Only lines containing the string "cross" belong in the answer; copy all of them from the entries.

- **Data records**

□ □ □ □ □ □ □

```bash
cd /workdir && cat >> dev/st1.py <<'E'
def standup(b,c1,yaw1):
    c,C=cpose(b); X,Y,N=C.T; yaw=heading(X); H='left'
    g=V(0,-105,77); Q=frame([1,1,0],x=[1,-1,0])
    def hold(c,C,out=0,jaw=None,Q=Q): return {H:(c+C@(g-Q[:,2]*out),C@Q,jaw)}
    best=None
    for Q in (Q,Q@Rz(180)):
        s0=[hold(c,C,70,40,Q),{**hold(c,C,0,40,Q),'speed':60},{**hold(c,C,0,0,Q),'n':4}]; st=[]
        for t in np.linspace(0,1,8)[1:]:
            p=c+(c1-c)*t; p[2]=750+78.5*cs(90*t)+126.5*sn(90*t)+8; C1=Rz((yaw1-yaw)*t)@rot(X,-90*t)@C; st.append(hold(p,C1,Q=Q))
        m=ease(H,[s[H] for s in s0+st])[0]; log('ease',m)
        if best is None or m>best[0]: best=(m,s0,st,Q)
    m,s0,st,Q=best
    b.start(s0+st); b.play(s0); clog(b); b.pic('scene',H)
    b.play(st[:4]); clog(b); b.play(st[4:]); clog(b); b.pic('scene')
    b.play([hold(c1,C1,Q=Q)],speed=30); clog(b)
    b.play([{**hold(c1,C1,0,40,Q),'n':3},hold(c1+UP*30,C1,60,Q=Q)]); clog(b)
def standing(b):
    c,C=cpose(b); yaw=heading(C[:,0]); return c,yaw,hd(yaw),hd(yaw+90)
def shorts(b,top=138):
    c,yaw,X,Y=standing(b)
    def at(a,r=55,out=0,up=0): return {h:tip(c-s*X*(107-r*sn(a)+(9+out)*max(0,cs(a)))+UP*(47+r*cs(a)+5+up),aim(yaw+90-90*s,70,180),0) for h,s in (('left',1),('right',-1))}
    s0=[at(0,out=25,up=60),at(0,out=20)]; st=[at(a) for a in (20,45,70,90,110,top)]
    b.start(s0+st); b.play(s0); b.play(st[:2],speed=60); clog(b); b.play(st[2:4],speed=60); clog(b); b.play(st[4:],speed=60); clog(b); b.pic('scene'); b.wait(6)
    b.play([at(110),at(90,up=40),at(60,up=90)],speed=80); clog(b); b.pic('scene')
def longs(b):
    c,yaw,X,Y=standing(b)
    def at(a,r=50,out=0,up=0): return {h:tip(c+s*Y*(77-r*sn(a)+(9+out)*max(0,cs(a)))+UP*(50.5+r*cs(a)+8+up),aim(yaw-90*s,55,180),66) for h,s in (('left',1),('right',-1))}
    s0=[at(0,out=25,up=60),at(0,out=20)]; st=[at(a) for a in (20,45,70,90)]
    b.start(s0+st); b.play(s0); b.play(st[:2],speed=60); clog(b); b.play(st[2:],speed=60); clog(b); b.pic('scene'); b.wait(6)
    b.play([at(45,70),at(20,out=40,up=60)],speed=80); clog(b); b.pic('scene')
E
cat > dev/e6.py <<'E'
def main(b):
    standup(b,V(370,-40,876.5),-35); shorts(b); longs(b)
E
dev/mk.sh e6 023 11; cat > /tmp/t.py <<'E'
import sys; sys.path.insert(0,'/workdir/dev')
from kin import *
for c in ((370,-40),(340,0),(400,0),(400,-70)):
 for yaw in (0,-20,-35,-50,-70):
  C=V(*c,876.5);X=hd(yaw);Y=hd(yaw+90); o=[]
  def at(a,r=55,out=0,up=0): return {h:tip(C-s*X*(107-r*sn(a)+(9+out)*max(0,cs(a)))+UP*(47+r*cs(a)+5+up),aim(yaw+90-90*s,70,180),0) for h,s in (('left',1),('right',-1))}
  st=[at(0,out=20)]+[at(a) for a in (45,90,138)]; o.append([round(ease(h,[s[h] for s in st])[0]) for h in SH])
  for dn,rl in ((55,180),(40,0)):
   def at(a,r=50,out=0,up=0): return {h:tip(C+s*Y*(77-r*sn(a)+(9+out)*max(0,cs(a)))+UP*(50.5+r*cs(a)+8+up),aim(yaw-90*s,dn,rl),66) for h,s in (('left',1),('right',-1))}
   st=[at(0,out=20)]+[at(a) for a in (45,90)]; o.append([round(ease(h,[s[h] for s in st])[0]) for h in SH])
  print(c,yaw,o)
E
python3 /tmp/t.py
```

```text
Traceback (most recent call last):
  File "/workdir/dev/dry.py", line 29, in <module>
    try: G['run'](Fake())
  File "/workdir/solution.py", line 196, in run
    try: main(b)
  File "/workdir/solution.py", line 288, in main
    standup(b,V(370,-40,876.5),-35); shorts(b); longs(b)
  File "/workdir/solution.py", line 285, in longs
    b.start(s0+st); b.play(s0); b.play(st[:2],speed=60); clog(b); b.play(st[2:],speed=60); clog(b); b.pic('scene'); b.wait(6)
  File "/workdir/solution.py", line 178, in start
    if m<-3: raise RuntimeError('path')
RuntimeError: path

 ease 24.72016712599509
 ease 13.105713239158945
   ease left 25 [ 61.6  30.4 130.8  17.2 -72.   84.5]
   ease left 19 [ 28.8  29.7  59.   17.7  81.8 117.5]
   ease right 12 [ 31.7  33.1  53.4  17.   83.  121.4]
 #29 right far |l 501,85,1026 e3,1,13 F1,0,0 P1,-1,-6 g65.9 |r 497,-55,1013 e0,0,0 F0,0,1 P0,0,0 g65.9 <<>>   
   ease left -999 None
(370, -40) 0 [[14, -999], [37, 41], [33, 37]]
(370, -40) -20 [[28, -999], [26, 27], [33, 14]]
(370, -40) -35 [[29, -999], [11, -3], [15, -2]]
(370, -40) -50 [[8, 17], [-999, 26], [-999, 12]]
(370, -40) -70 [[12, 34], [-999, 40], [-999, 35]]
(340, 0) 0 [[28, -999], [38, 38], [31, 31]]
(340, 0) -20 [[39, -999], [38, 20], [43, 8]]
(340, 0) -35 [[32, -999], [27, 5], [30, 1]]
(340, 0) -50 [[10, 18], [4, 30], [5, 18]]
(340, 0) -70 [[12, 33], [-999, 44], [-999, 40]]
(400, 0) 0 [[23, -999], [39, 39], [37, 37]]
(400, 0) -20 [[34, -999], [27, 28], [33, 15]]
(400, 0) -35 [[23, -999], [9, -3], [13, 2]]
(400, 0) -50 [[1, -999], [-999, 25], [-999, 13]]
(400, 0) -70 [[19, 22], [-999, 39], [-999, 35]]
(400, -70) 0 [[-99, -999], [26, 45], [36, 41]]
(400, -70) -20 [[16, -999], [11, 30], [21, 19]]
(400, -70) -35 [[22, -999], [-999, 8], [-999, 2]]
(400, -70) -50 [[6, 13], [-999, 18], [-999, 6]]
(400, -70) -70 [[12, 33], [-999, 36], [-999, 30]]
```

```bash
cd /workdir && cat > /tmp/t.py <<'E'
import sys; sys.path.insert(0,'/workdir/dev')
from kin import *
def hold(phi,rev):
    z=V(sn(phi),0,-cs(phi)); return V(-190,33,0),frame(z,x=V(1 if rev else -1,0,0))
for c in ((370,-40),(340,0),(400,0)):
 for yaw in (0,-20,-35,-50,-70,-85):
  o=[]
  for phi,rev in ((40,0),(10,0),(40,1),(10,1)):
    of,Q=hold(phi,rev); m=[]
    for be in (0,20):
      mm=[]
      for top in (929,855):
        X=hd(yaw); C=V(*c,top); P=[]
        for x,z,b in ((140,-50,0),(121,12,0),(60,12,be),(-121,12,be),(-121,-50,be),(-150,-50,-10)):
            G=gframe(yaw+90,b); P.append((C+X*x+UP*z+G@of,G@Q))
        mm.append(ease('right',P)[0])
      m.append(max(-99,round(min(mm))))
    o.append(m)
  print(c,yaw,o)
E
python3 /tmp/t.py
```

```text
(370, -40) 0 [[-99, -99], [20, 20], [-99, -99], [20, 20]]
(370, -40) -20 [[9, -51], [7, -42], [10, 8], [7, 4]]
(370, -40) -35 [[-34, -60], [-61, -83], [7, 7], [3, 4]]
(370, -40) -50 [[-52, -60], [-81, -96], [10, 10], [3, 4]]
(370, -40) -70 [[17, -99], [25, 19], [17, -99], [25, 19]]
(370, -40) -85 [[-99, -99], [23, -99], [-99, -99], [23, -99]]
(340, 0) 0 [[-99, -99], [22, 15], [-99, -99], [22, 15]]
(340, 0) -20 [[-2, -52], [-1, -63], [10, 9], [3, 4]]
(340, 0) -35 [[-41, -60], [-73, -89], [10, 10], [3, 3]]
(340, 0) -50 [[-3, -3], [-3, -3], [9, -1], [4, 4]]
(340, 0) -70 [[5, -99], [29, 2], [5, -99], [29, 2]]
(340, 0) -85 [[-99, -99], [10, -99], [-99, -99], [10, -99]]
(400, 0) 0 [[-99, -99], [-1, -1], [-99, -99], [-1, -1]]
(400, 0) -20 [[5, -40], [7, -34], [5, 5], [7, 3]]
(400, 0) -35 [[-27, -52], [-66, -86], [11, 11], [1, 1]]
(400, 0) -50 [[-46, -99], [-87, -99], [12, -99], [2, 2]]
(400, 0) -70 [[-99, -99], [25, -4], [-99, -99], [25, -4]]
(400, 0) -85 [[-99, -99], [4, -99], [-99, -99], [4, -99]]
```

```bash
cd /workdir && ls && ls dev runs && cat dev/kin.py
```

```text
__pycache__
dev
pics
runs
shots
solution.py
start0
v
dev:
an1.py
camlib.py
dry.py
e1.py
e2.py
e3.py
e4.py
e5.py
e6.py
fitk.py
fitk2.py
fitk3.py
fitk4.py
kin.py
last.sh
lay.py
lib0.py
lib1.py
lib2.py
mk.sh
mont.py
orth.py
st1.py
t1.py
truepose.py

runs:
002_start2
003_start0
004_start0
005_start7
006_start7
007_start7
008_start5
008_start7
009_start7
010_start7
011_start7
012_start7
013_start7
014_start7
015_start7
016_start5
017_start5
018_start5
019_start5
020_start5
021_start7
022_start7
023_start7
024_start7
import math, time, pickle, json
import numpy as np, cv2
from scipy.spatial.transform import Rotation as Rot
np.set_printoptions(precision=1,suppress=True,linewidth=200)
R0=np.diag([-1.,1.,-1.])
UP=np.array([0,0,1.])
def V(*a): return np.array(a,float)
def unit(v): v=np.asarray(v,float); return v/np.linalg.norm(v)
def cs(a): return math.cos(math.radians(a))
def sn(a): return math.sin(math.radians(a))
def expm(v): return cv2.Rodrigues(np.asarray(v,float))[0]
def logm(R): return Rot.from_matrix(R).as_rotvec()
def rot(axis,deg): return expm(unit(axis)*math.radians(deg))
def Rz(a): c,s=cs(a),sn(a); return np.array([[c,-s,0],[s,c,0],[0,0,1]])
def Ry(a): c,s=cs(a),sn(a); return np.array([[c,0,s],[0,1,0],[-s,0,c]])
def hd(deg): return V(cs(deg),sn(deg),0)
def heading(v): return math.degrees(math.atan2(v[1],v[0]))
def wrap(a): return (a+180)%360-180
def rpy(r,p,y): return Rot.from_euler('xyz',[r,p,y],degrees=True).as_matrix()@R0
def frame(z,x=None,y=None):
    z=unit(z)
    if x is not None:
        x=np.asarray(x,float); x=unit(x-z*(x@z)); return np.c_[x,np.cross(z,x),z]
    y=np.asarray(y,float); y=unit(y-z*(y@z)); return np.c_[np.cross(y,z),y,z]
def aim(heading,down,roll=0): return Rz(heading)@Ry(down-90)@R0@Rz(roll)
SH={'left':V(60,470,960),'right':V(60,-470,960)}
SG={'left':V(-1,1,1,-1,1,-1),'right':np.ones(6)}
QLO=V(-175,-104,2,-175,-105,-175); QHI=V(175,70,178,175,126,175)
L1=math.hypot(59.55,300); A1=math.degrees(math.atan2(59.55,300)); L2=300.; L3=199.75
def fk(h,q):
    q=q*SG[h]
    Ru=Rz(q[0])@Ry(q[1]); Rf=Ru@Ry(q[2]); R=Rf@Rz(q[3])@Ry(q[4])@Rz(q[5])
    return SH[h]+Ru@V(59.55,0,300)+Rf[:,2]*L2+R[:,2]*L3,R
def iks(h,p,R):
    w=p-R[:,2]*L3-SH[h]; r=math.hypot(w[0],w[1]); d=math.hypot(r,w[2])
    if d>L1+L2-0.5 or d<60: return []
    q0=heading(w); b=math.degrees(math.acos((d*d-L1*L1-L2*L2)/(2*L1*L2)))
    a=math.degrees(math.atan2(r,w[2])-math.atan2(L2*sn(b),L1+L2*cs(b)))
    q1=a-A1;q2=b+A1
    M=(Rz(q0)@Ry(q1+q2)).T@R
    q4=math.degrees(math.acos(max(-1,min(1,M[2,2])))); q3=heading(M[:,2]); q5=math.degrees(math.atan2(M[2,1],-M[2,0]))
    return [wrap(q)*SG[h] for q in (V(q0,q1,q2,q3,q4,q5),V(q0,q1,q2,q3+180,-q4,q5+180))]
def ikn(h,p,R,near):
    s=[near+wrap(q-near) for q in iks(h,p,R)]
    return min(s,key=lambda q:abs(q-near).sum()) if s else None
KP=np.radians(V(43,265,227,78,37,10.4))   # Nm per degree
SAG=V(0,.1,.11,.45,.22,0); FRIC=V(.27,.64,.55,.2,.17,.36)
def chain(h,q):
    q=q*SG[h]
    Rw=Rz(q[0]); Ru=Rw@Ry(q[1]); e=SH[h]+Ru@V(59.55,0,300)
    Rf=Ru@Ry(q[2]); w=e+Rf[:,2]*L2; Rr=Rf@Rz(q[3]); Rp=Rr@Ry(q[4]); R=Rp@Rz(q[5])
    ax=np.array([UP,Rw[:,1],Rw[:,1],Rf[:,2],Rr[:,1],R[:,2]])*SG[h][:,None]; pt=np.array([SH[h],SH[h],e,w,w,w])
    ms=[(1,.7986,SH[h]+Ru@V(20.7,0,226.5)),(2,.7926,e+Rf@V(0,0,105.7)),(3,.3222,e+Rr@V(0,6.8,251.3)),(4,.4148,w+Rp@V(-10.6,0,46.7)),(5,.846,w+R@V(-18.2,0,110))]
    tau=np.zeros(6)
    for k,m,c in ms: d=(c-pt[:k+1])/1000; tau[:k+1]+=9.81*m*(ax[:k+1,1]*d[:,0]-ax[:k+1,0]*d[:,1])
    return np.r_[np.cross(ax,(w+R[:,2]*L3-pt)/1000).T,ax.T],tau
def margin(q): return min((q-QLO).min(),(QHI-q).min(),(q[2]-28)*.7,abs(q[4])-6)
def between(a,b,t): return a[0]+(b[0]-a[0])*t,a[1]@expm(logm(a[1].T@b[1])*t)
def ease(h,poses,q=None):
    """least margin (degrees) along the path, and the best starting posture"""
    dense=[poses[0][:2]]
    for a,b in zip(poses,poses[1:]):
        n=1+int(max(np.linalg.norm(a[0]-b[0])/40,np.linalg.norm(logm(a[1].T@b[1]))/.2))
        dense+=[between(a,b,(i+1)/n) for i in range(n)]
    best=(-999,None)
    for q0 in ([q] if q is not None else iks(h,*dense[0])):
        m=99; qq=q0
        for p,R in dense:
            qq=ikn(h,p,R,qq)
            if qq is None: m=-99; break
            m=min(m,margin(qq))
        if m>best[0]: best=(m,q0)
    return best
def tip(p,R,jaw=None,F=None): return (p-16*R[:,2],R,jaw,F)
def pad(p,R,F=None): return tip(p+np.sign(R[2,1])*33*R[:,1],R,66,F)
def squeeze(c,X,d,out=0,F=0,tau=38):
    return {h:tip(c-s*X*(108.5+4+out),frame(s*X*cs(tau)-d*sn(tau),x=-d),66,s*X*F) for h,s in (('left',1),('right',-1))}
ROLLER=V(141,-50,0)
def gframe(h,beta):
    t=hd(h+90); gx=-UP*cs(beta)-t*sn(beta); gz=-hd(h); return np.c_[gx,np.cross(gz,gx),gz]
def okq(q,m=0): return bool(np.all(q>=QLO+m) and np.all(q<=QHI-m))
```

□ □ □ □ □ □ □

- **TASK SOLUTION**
        x=np.asarray(x,float); x=unit(x-z*(x@z)); return np.c_[x,np.cross(z,x),z]
    y=np.asarray(y,float); y=unit(y-z*(y@z)); return np.c_[np.cross(y,z),y,z]
    return np.r_[np.cross(ax,(w+R[:,2]*L3-pt)/1000).T,ax.T],tau
    t=hd(h+90); gx=-UP*cs(beta)-t*sn(beta); gz=-hd(h); return np.c_[gx,np.cross(gz,gx),gz]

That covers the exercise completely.